Patrick Mertens and Erin Durga have a story to share, bound by kindness and compassion.

Mertens, a 64-year-old high school custodian at Kimball Elementary School in Kimball, Minn., needed a kidney donor earlier this year. What began as a Facebook post by Mertens’ daughter, Kayla, eventually spawned a call to action from Durga, a third-grade teacher at the same school.

She could have given him money to help with costs of his dialysis. Instead, she offered him one of her kidneys.

“I felt in my heart, from the very beginning, that this was my thing,” Durga, a mother of three, told The Washington Post. “Once I decided that, yes, I’m going to donate to Pat, I felt really good about it, and I was at peace with it throughout the entire thing.”

Mertens and Durga first met in 2011 after she began teaching at Kimball Elementary School. They developed a strong bond, with chats focused on children. When Durga learned that Mertens’ wife ran a day-care facility, she sent her son, Rhone, there.

The connection grew deeper on July 3, when Mertens drove to M Health Fairview University of Minnesota Medical Center in Minneapolis for the procedure. Durga was able to calm his fears by talking to him before the surgery, which was successful.

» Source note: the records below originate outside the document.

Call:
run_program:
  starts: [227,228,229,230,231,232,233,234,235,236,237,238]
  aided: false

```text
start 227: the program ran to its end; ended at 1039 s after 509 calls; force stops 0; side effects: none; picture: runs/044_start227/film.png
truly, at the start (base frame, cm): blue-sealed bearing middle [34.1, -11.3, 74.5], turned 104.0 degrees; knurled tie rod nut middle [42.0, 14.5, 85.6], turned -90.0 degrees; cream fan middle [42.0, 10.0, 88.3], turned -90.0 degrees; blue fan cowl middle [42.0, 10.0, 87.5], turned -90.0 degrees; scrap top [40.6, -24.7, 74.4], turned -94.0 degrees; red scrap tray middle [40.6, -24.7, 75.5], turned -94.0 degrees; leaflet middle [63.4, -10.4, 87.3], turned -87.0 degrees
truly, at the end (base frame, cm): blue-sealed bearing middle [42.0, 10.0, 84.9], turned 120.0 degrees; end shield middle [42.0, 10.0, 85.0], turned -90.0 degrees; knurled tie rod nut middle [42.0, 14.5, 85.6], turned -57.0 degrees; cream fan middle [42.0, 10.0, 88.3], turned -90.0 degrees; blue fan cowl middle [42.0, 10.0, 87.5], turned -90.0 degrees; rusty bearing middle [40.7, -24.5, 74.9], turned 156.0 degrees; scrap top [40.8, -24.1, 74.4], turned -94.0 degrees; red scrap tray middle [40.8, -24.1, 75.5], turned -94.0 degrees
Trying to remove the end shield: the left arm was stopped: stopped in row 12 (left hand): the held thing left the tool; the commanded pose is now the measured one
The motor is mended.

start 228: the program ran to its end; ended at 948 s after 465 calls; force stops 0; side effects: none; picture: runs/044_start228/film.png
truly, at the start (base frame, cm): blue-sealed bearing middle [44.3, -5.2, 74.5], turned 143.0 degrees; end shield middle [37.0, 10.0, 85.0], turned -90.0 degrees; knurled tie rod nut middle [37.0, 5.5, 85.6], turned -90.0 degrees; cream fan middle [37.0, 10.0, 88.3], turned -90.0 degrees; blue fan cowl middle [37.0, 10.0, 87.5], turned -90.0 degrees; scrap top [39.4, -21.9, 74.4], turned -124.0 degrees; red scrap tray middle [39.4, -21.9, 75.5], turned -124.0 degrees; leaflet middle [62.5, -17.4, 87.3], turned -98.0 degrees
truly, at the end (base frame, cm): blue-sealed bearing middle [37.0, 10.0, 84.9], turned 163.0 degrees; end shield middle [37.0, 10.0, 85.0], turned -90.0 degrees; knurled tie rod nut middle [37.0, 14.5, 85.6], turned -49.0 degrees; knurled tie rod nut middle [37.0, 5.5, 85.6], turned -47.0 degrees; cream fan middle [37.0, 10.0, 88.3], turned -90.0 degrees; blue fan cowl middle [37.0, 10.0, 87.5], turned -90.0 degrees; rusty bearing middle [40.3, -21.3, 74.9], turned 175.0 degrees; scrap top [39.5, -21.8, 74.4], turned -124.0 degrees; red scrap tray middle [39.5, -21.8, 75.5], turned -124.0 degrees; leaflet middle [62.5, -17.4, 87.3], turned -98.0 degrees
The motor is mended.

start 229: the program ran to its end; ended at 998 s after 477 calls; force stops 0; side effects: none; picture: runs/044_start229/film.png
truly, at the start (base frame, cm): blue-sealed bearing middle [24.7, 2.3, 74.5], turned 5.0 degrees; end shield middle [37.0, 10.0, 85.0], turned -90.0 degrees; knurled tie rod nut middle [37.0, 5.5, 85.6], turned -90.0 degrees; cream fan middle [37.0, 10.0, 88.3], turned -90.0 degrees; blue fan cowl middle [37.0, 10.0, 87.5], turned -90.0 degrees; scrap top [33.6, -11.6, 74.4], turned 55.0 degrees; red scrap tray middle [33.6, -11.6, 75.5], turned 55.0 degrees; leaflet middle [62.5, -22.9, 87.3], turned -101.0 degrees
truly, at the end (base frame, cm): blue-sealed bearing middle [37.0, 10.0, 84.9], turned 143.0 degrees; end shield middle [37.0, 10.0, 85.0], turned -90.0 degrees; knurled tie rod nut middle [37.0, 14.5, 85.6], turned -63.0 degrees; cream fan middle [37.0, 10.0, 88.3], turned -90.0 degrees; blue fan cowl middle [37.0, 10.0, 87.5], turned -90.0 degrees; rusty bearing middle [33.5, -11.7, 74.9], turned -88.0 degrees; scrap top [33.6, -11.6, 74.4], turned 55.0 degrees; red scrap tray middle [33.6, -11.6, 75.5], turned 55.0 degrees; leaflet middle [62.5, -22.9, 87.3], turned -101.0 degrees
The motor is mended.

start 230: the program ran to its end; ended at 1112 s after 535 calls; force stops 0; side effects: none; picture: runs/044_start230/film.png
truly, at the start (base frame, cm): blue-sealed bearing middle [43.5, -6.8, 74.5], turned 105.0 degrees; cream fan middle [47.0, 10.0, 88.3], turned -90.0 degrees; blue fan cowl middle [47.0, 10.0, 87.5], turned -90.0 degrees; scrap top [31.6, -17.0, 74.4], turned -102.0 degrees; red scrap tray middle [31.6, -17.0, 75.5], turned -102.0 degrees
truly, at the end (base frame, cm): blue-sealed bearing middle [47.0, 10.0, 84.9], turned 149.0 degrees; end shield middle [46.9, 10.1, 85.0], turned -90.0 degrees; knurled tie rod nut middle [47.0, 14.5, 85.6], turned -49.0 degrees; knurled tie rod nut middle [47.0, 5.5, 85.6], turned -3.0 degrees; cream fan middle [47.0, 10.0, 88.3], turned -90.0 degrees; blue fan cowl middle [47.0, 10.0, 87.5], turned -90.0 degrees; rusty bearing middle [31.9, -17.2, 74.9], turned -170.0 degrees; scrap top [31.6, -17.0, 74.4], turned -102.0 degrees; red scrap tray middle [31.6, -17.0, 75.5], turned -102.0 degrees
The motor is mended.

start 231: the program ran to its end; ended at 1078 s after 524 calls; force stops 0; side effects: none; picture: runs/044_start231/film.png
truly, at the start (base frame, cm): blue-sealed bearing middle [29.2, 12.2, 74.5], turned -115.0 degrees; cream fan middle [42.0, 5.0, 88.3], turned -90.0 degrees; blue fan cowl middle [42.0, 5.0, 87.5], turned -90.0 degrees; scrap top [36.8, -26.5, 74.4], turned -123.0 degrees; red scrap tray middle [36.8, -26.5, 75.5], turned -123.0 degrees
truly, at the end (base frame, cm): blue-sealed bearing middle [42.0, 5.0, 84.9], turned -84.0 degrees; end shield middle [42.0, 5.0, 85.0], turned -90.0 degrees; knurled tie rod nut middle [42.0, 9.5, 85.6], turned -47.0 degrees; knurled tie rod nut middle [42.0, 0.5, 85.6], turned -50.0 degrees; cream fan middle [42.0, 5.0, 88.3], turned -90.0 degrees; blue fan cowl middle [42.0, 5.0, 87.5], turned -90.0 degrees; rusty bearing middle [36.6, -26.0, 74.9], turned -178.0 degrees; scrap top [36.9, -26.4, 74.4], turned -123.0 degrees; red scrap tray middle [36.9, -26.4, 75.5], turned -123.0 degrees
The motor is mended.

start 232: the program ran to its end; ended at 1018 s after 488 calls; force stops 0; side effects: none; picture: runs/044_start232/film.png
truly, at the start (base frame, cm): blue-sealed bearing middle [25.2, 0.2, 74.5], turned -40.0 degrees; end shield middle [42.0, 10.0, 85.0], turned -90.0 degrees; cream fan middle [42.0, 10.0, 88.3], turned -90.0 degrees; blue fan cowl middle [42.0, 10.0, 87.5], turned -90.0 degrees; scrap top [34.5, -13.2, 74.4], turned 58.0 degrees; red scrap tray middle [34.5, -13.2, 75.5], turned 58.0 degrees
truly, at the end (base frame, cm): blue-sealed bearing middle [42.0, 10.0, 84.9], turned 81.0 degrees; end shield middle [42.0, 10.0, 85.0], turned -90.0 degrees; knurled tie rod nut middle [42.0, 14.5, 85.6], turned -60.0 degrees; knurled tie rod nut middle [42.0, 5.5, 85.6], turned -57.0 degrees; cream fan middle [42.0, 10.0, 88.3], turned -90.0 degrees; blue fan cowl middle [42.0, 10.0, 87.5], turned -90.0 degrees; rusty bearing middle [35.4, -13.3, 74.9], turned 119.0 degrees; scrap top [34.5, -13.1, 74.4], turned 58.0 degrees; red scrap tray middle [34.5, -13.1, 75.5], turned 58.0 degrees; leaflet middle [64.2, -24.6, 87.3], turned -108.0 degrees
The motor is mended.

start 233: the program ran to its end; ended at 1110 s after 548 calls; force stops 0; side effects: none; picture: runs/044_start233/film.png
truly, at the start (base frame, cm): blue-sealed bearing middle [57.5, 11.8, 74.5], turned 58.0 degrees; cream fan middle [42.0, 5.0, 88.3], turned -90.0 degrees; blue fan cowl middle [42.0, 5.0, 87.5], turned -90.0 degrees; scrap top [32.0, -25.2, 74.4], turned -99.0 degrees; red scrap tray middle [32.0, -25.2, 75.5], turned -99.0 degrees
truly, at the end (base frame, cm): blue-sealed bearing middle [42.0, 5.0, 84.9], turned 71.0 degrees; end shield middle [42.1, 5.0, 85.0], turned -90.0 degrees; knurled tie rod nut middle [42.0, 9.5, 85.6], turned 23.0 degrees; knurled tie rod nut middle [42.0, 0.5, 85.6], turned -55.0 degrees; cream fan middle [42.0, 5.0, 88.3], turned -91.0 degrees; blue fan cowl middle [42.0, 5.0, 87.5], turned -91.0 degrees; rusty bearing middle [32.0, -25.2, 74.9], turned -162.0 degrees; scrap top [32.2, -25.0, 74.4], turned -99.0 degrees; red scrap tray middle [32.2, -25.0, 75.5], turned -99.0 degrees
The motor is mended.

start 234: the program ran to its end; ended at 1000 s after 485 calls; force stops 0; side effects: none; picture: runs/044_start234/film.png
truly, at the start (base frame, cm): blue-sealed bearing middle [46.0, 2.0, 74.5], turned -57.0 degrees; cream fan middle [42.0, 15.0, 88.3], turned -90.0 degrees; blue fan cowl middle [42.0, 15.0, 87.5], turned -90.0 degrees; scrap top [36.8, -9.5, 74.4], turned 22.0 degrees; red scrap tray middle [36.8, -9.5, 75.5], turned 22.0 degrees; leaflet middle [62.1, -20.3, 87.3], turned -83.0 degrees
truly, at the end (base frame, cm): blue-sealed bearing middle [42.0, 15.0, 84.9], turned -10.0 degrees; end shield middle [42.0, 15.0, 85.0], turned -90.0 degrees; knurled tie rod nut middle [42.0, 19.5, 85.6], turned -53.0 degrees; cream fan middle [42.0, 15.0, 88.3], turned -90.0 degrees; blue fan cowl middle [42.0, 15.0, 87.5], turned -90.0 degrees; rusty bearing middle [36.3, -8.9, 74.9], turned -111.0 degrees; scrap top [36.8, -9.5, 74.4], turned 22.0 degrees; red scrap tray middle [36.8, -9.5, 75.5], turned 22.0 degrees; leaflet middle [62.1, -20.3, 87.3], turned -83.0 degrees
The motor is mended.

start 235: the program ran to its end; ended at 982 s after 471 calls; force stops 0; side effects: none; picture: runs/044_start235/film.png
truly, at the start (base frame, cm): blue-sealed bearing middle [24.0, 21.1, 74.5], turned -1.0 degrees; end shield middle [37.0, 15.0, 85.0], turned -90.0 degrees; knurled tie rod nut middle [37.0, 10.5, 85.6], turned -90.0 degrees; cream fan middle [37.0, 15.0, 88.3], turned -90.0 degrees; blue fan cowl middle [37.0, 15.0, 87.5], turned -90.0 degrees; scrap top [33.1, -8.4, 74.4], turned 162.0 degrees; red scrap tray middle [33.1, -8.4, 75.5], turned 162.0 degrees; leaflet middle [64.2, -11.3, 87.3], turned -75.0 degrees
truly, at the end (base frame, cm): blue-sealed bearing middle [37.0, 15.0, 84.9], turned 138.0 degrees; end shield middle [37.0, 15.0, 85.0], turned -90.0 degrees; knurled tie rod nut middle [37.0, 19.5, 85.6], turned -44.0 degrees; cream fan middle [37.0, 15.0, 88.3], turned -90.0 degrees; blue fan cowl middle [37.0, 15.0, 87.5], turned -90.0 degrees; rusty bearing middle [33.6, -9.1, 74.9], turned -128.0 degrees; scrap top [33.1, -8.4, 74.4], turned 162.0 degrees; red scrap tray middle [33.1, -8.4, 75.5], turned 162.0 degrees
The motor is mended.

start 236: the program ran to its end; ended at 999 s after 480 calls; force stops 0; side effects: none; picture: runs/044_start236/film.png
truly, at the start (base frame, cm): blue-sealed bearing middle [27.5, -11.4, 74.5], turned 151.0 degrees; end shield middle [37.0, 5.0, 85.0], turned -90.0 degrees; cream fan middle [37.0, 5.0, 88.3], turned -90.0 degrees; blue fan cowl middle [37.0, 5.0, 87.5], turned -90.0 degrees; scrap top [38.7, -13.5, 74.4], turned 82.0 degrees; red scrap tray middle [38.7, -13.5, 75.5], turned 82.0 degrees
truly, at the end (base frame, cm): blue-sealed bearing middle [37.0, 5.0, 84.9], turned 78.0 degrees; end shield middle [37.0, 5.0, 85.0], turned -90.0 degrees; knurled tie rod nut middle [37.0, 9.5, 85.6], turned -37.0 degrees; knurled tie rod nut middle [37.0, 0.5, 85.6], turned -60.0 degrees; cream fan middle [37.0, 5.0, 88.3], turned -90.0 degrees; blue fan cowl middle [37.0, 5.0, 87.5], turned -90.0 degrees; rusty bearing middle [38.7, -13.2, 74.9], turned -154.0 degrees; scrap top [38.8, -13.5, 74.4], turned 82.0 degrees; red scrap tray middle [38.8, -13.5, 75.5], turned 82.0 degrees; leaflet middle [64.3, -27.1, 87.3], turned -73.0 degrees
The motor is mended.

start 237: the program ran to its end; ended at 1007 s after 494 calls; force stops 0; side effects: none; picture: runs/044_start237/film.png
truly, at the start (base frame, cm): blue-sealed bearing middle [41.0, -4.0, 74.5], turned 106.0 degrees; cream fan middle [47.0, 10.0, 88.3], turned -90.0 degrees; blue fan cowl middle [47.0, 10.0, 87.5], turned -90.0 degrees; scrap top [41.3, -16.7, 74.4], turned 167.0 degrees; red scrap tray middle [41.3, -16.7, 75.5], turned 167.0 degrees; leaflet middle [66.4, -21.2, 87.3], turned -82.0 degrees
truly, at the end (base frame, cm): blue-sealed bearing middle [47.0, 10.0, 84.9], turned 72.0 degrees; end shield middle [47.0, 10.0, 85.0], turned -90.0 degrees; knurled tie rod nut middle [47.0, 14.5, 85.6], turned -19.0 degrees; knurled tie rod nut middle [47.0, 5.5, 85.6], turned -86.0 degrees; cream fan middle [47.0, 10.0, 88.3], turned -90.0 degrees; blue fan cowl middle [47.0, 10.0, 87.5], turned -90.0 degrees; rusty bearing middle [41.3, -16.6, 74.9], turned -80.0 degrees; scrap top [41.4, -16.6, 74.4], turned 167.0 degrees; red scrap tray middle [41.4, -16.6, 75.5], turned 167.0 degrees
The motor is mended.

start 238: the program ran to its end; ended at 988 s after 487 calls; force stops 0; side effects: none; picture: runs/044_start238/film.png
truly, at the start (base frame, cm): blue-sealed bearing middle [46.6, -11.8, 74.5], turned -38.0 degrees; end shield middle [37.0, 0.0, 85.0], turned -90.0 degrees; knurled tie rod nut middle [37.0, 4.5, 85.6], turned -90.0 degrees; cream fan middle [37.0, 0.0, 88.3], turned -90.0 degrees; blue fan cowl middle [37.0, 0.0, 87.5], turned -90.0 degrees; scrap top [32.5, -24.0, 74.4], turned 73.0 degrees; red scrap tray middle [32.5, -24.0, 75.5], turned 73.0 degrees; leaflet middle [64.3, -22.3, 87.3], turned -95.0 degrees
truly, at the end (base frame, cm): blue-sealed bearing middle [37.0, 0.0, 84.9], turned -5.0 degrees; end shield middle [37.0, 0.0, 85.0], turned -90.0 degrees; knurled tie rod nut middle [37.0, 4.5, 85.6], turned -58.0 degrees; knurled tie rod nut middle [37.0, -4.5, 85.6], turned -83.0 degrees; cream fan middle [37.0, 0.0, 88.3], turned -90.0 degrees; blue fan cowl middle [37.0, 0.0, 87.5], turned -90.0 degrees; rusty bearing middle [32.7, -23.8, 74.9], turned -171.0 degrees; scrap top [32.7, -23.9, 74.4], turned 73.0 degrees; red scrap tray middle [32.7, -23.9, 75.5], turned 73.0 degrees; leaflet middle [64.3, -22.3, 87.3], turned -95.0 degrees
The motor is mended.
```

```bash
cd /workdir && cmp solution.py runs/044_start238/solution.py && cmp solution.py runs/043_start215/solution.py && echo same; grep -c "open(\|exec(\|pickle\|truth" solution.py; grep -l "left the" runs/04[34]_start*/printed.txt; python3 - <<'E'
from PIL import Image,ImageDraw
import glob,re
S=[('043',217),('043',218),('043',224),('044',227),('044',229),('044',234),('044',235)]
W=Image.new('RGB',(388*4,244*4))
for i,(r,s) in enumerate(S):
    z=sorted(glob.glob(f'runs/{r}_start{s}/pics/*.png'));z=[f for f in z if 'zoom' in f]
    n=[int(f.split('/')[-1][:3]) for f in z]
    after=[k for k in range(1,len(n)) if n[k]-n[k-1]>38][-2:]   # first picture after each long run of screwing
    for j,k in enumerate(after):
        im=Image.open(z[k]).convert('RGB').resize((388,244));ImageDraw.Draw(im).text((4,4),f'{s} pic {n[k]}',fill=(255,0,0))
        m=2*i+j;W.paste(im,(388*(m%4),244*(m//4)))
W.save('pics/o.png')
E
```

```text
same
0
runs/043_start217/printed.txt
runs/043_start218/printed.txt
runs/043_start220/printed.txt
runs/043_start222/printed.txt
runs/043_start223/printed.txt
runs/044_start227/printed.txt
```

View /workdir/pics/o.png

“I told Erin, when I first woke up out of surgery, it was nothing I’ve ever felt before,” he told The Post. “It was a new life.”

They have stayed in touch, of course.

Mertens sent Durga flowers at Thanksgiving and still calls her often to thank her for her compassionate act of kindness.

“She’s our miracle, our angel,” said Lynda Mertens, Patrick’s wife. “We’ll forever be grateful for her.”